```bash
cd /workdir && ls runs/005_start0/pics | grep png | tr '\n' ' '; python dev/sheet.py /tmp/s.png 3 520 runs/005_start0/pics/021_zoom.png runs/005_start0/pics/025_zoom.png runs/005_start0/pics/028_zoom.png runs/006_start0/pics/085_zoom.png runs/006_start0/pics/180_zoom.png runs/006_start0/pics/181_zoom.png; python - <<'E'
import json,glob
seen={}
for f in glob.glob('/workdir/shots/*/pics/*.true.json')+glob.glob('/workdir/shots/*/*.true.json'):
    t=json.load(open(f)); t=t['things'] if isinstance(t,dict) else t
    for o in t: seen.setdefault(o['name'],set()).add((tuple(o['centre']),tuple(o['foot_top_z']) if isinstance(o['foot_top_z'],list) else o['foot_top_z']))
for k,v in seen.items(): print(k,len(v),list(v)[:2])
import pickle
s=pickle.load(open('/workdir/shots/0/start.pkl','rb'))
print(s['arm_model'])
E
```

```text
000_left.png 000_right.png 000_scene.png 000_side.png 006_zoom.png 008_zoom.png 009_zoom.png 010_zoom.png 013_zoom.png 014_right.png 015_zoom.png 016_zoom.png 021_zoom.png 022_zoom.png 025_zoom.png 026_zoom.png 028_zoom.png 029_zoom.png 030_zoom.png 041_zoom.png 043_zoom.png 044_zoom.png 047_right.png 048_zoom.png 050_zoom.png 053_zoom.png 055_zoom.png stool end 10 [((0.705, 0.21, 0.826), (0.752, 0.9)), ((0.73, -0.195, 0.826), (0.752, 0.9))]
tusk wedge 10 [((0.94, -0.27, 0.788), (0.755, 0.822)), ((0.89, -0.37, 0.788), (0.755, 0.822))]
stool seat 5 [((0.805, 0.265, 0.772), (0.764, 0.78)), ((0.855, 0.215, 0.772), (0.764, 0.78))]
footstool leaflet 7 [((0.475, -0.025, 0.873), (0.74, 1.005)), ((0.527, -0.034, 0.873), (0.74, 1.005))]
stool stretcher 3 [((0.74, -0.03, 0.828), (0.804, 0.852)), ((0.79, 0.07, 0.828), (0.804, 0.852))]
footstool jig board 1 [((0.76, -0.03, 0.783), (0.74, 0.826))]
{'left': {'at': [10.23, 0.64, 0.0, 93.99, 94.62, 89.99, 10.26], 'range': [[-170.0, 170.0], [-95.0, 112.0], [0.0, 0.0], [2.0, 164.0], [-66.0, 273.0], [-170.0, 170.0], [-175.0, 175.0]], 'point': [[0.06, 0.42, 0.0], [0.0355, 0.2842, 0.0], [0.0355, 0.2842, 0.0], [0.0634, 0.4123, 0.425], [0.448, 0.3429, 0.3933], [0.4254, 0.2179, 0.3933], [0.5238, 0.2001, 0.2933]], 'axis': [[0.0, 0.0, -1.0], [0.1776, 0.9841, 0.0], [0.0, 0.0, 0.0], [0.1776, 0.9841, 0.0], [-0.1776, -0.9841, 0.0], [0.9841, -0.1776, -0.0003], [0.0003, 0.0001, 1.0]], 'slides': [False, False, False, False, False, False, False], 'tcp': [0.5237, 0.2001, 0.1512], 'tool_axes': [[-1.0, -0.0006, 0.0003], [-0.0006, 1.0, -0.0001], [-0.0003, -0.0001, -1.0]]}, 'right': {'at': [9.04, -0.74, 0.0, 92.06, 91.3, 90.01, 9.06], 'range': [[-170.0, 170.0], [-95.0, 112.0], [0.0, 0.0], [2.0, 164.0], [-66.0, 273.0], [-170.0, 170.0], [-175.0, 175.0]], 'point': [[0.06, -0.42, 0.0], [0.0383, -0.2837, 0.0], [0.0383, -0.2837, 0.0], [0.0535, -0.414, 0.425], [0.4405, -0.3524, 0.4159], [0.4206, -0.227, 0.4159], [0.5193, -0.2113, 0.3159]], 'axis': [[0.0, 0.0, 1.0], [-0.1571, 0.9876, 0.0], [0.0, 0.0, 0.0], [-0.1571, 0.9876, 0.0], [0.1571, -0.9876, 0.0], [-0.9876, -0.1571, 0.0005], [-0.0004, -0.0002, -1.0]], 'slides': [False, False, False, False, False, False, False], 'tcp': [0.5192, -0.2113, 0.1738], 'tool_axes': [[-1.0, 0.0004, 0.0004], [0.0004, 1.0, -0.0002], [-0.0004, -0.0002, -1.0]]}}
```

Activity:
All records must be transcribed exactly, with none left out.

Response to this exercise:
```bash
cd /workdir && ls runs/005_start0/pics | grep png | tr '\n' ' '; python dev/sheet.py /tmp/s.png 3 520 runs/005_start0/pics/021_zoom.png runs/005_start0/pics/025_zoom.png runs/005_start0/pics/028_zoom.png runs/006_start0/pics/085_zoom.png runs/006_start0/pics/180_zoom.png runs/006_start0/pics/181_zoom.png; python - <<'E'
import json,glob
seen={}
for f in glob.glob('/workdir/shots/*/pics/*.true.json')+glob.glob('/workdir/shots/*/*.true.json'):
    t=json.load(open(f)); t=t['things'] if isinstance(t,dict) else t
    for o in t: seen.setdefault(o['name'],set()).add((tuple(o['centre']),tuple(o['foot_top_z']) if isinstance(o['foot_top_z'],list) else o['foot_top_z']))
for k,v in seen.items(): print(k,len(v),list(v)[:2])
import pickle
s=pickle.load(open('/workdir/shots/0/start.pkl','rb'))
print(s['arm_model'])
E
```

```text
000_left.png 000_right.png 000_scene.png 000_side.png 006_zoom.png 008_zoom.png 009_zoom.png 010_zoom.png 013_zoom.png 014_right.png 015_zoom.png 016_zoom.png 021_zoom.png 022_zoom.png 025_zoom.png 026_zoom.png 028_zoom.png 029_zoom.png 030_zoom.png 041_zoom.png 043_zoom.png 044_zoom.png 047_right.png 048_zoom.png 050_zoom.png 053_zoom.png 055_zoom.png stool end 10 [((0.705, 0.21, 0.826), (0.752, 0.9)), ((0.73, -0.195, 0.826), (0.752, 0.9))]
tusk wedge 10 [((0.94, -0.27, 0.788), (0.755, 0.822)), ((0.89, -0.37, 0.788), (0.755, 0.822))]
stool seat 5 [((0.805, 0.265, 0.772), (0.764, 0.78)), ((0.855, 0.215, 0.772), (0.764, 0.78))]
footstool leaflet 7 [((0.475, -0.025, 0.873), (0.74, 1.005)), ((0.527, -0.034, 0.873), (0.74, 1.005))]
stool stretcher 3 [((0.74, -0.03, 0.828), (0.804, 0.852)), ((0.79, 0.07, 0.828), (0.804, 0.852))]
footstool jig board 1 [((0.76, -0.03, 0.783), (0.74, 0.826))]
{'left': {'at': [10.23, 0.64, 0.0, 93.99, 94.62, 89.99, 10.26], 'range': [[-170.0, 170.0], [-95.0, 112.0], [0.0, 0.0], [2.0, 164.0], [-66.0, 273.0], [-170.0, 170.0], [-175.0, 175.0]], 'point': [[0.06, 0.42, 0.0], [0.0355, 0.2842, 0.0], [0.0355, 0.2842, 0.0], [0.0634, 0.4123, 0.425], [0.448, 0.3429, 0.3933], [0.4254, 0.2179, 0.3933], [0.5238, 0.2001, 0.2933]], 'axis': [[0.0, 0.0, -1.0], [0.1776, 0.9841, 0.0], [0.0, 0.0, 0.0], [0.1776, 0.9841, 0.0], [-0.1776, -0.9841, 0.0], [0.9841, -0.1776, -0.0003], [0.0003, 0.0001, 1.0]], 'slides': [False, False, False, False, False, False, False], 'tcp': [0.5237, 0.2001, 0.1512], 'tool_axes': [[-1.0, -0.0006, 0.0003], [-0.0006, 1.0, -0.0001], [-0.0003, -0.0001, -1.0]]}, 'right': {'at': [9.04, -0.74, 0.0, 92.06, 91.3, 90.01, 9.06], 'range': [[-170.0, 170.0], [-95.0, 112.0], [0.0, 0.0], [2.0, 164.0], [-66.0, 273.0], [-170.0, 170.0], [-175.0, 175.0]], 'point': [[0.06, -0.42, 0.0], [0.0383, -0.2837, 0.0], [0.0383, -0.2837, 0.0], [0.0535, -0.414, 0.425], [0.4405, -0.3524, 0.4159], [0.4206, -0.227, 0.4159], [0.5193, -0.2113, 0.3159]], 'axis': [[0.0, 0.0, 1.0], [-0.1571, 0.9876, 0.0], [0.0, 0.0, 0.0], [-0.1571, 0.9876, 0.0], [0.1571, -0.9876, 0.0], [-0.9876, -0.1571, 0.0005], [-0.0004, -0.0002, -1.0]], 'slides': [False, False, False, False, False, False, False], 'tcp': [0.5192, -0.2113, 0.1738], 'tool_axes': [[-1.0, 0.0004, 0.0004], [0.0004, 1.0, -0.0002], [-0.0004, -0.0002, -1.0]]}}
```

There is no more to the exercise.